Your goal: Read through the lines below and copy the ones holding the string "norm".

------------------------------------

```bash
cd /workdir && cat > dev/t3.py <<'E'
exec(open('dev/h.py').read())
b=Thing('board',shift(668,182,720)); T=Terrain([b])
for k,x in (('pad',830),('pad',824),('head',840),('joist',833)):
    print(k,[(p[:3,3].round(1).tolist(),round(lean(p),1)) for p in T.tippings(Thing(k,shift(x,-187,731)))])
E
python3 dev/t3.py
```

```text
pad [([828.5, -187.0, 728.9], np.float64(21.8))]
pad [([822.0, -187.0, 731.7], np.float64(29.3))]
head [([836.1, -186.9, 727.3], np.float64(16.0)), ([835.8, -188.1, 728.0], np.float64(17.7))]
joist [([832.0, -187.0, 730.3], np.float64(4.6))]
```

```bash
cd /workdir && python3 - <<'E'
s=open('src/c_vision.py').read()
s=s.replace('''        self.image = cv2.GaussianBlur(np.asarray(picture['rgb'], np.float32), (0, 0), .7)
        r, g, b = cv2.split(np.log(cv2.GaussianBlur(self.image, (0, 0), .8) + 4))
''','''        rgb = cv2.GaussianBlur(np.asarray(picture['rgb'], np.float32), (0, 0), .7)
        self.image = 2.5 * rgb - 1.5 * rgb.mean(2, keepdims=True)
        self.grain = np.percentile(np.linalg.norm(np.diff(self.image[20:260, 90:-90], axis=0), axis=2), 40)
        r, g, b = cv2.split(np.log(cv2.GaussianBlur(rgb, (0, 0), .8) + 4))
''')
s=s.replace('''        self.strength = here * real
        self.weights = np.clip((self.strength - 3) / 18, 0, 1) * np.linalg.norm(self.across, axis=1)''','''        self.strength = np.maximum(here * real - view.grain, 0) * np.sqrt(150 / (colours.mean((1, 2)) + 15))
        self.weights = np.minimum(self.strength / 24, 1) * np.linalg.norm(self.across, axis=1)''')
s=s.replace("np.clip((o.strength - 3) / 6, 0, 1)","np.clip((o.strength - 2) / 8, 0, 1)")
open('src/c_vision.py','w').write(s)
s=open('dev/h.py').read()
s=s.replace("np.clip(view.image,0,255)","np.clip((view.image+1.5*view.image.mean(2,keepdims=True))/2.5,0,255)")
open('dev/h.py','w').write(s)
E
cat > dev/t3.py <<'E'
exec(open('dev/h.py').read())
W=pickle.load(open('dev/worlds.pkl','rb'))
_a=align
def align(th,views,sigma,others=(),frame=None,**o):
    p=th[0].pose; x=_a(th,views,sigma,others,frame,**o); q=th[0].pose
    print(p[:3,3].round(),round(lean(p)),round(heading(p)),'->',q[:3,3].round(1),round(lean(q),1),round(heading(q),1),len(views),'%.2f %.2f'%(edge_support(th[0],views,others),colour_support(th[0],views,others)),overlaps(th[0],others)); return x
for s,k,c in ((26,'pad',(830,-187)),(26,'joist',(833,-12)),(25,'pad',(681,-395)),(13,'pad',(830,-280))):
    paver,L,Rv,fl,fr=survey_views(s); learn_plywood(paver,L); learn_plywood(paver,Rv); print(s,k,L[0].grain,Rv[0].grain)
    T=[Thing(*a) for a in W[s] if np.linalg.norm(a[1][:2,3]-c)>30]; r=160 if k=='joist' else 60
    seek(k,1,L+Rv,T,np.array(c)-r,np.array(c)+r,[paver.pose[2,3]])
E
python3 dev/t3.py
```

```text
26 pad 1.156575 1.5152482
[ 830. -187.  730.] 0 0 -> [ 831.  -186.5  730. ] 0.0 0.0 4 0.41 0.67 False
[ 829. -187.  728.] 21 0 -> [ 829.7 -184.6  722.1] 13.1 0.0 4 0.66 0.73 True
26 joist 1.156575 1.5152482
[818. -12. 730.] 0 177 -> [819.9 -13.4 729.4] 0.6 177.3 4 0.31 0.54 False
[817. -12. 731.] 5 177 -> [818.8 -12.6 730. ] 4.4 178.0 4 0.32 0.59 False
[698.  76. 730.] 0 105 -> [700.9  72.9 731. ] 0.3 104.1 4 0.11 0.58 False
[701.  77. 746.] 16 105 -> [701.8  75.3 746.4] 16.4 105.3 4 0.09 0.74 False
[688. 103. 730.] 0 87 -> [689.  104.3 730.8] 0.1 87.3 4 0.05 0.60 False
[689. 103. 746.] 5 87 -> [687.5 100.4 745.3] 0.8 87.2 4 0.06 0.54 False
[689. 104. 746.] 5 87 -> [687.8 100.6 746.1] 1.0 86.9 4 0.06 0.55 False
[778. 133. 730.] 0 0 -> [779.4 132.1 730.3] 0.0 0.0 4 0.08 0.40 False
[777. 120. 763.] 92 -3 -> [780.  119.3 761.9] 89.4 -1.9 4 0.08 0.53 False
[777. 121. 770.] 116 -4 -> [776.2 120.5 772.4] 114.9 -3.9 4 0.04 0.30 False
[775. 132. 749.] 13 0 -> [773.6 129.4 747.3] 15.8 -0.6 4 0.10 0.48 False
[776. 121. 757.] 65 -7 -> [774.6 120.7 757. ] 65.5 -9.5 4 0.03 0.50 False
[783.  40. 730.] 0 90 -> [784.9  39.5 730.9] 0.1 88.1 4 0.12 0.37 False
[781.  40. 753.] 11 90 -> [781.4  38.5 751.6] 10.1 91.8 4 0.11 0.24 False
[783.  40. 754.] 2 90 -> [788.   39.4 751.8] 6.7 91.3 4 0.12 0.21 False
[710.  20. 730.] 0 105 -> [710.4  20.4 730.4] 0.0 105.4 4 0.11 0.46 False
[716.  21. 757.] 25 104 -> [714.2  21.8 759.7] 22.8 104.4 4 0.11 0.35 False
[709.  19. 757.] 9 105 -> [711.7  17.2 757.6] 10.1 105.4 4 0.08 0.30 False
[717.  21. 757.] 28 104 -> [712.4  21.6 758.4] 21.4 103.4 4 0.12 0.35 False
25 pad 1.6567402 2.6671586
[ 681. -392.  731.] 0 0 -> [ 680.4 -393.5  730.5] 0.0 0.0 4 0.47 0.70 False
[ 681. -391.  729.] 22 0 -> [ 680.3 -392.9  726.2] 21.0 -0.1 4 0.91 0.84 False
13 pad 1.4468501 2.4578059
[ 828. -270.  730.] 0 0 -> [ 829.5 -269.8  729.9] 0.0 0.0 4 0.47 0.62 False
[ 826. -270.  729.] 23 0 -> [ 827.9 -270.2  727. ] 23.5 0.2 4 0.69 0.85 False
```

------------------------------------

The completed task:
        self.grain = np.percentile(np.linalg.norm(np.diff(self.image[20:260, 90:-90], axis=0), axis=2), 40)
        self.weights = np.clip((self.strength - 3) / 18, 0, 1) * np.linalg.norm(self.across, axis=1)''','''        self.strength = np.maximum(here * real - view.grain, 0) * np.sqrt(150 / (colours.mean((1, 2)) + 15))
        self.weights = np.minimum(self.strength / 24, 1) * np.linalg.norm(self.across, axis=1)''')
    T=[Thing(*a) for a in W[s] if np.linalg.norm(a[1][:2,3]-c)>30]; r=160 if k=='joist' else 60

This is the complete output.